Publications by Marco Linhares Couto

2015

Automatic Distinction of Fernando Pessoas' Heteronyms

Authors
Teixeira, JF; Couto, M;

Publication
PROGRESS IN ARTIFICIAL INTELLIGENCE

Abstract
Text Mining has opened a vast array of possibilities concerning automatic information retrieval from large amounts of text documents. A variety of themes and types of documents can be easily analyzed. More complex features such as those used in Forensic Linguistics can gather deeper understanding from the documents, making possible performing difficult tasks such as author identification. In this work we explore the capabilities of simpler Text Mining approaches to author identification of unstructured documents, in particular the ability to distinguish poetic works from two of Fernando Pessoas' heteronyms: 'Alvaro de Campos and Ricardo Reis. Several processing options were tested and accuracies of 97% were reached, which encourage further developments.

2015

GreenDroid: A Tool for Analysing Power Consumption in the Android Ecosystem

Authors
Couto, M; Cunha, J; Fernandes, JP; Pereira, R; Saraiva, J;

Publication
2015 IEEE 13th International Scientific Conference on Informatics

Abstract
This paper presents GreenDroid, a tool for monitoring and analyzing power consumption for the Android ecosystem. This tool instruments the source code of a giving Android application and is able to estimate the power consumed when running it. Moreover, it uses advanced classification algorithms to detect abnormal power consumption and to relate them to fragments in the source code. A set of graphical results are produced that help software developers to identify abnormal power consumption in their source code.

2017

Products go Green: Worst-Case Energy Consumption in Software Product Lines

Authors
Couto, M; Borba, P; Cunha, J; Fernandes, JP; Pereira, R; Saraiva, J;

Publication
21ST INTERNATIONAL SYSTEMS & SOFTWARE PRODUCT LINE CONFERENCE (SPLC 2017), VOL 1

Abstract
The optimization of software to be (more) energy efficient is becoming a major concern for the software industry.

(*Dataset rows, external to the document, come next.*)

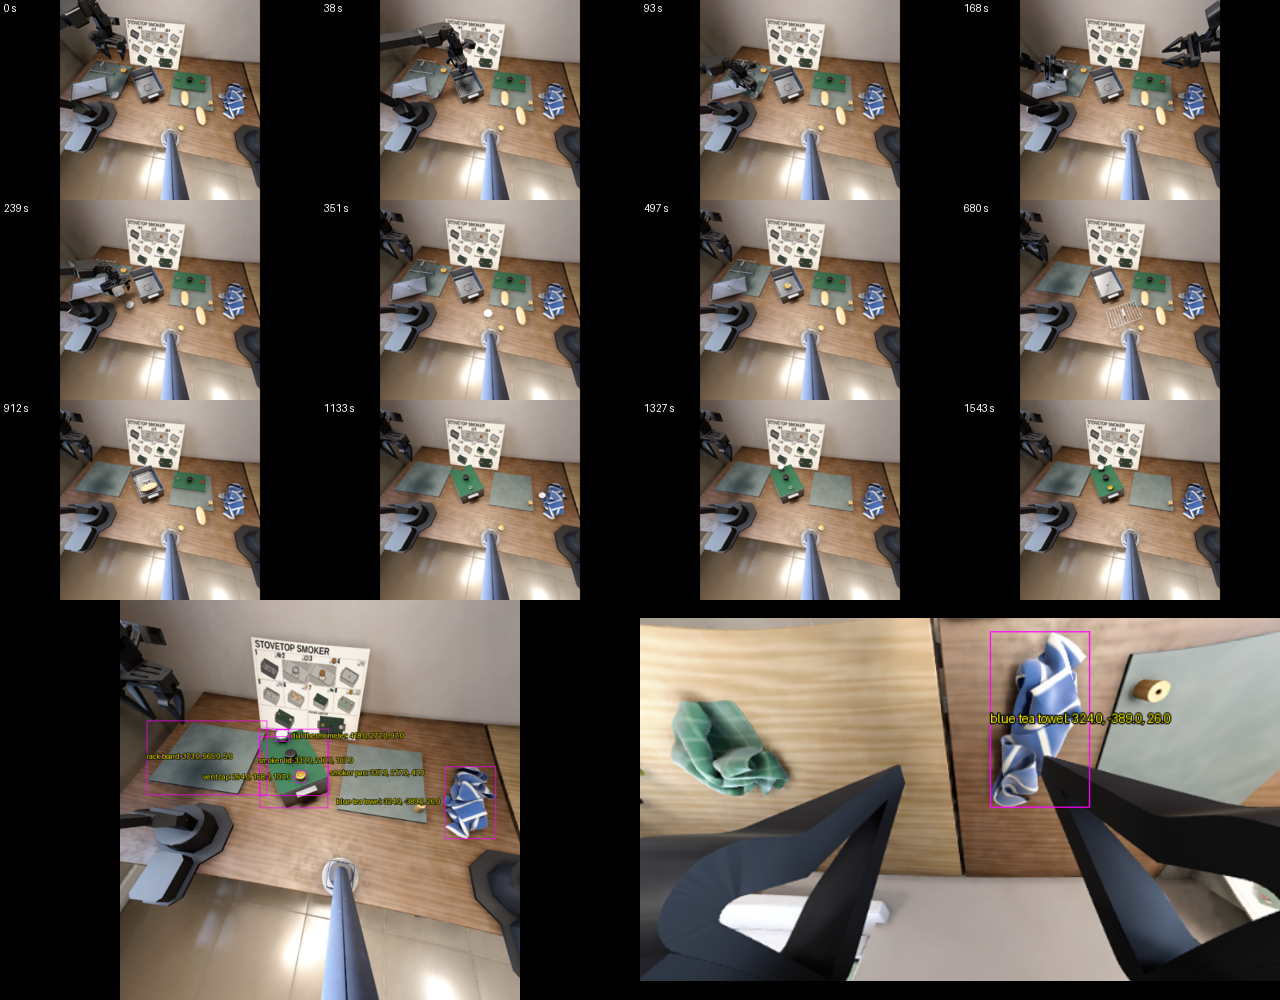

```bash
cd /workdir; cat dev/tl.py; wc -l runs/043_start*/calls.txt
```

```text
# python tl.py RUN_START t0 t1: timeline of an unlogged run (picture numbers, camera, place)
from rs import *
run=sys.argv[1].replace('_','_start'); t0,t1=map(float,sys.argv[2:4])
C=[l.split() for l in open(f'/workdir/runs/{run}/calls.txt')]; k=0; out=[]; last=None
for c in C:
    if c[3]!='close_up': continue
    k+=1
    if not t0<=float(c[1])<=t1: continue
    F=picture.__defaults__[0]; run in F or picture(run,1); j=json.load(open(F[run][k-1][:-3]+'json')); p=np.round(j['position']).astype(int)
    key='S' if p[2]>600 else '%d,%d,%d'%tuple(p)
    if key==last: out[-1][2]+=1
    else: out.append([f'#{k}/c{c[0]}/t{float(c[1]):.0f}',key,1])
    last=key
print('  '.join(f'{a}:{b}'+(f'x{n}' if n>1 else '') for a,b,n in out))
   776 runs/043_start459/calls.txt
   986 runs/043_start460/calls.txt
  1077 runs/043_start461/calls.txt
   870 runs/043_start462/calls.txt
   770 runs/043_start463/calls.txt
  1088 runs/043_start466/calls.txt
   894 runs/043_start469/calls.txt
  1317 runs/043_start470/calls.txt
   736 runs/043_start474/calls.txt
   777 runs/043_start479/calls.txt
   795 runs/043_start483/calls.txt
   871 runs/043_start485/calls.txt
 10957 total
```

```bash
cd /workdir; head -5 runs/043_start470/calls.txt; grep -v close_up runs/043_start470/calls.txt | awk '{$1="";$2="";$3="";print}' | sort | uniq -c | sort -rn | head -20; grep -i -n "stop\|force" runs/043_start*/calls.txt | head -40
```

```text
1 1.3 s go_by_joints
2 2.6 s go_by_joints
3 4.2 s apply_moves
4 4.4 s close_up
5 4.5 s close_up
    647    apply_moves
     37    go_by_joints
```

Although several techniques have been presented to measure energy consumption for software, none has addressed software product lines (SPLs). Thus, to measure energy consumption of a SPL, the products must be generated and measured individually, which is too costly. In this paper, we present a technique and a prototype tool to statically estimate the worst case energy consumption for SPL. The goal is to provide developers with techniques and tools to reason about the energy consumption of all products in a SPL, without having to produce, run and measure the energy in all of them. Our technique combines static program analysis techniques and worst case execution time prediction with energy consumption analysis. This technique analyzes all products in a feature-sensitive manner, that is, a feature used in several products is analyzed only once, while the energy consumption is estimated once per product. We implemented our technique in a tool called Serapis. We did a preliminary evaluation using a product line for image processing implemented in C. Our experiments considered 7 products from such line and our initial results show that the tool was able to estimate the worst-case energy consumption with a mean error percentage of 9.4% and standard deviation of 6.2% when compared with the energy measured when running the products.

2014

Detecting Anomalous Energy Consumption in Android Applications

Authors
Couto, M; Carcao, T; Cunha, J; Fernandes, JP; Saraiva, J;

Publication
PROGRAMMING LANGUAGES, SBLP 2014

Abstract
The use of powerful mobile devices, like smartphones, tablets and laptops, is changing the way programmers develop software. While in the past the primary goal to optimize software was the run time optimization, nowadays there is a growing awareness of the need to reduce energy consumption. This paper presents a technique and a tool to detect anomalous energy consumption in Android applications, and to relate it directly with the source code of the application. We propose a dynamically calibrated model for energy consumption for the Android ecosystem that supports different devices. The model is used as an API to monitor the application execution: first, we instrument the application source code so that we can relate energy consumption to the application source code; second, we use a statistical approach, based on fault-localization techniques, to localize abnormal energy consumption in the source code.

2017

Energy Efficiency across Programming Languages

Authors
Pereira, R; Couto, M; Ribeiro, F; Rua, R; Cunha, J; Fernandes, JP; Saraiva, J;

Publication
SLE'17: PROCEEDINGS OF THE 10TH ACM SIGPLAN INTERNATIONAL CONFERENCE ON SOFTWARE LANGUAGE ENGINEERING

Abstract
This paper presents a study of the runtime, memory usage and energy consumption of twenty seven well-known software languages. We monitor the performance of such languages using ten different programming problems, expressed in each of the languages. Our results show interesting findings, such as, slower/faster languages consuming less/more energy, and how memory usage influences energy consumption. We show how to use our results to provide software engineers support to decide which language to use when energy efficiency is a concern.

2016

The influence of the Java collection framework on overall energy consumption

Authors
Pereira, R; Couto, M; Saraiva, J; Cunha, J; Fernandes, JP;

Publication
Proceedings of the 5th International Workshop on Green and Sustainable Software, GREENS@ICSE 2016, Austin, Texas, USA, May 16, 2016

Abstract
This paper presents a detailed study of the energy consumption of the different Java Collection Framework (JFC) implementations. For each method of an implementation in this framework, we present its energy consumption when handling different amounts of data. Knowing the greenest methods for each implementation, we present an energy optimization approach for Java programs: based on calls to JFC methods in the source code of a program, we select the greenest implementation. Finally, we present preliminary results of optimizing a set of Java programs where we obtained 6.2% energy savings. © 2016 ACM.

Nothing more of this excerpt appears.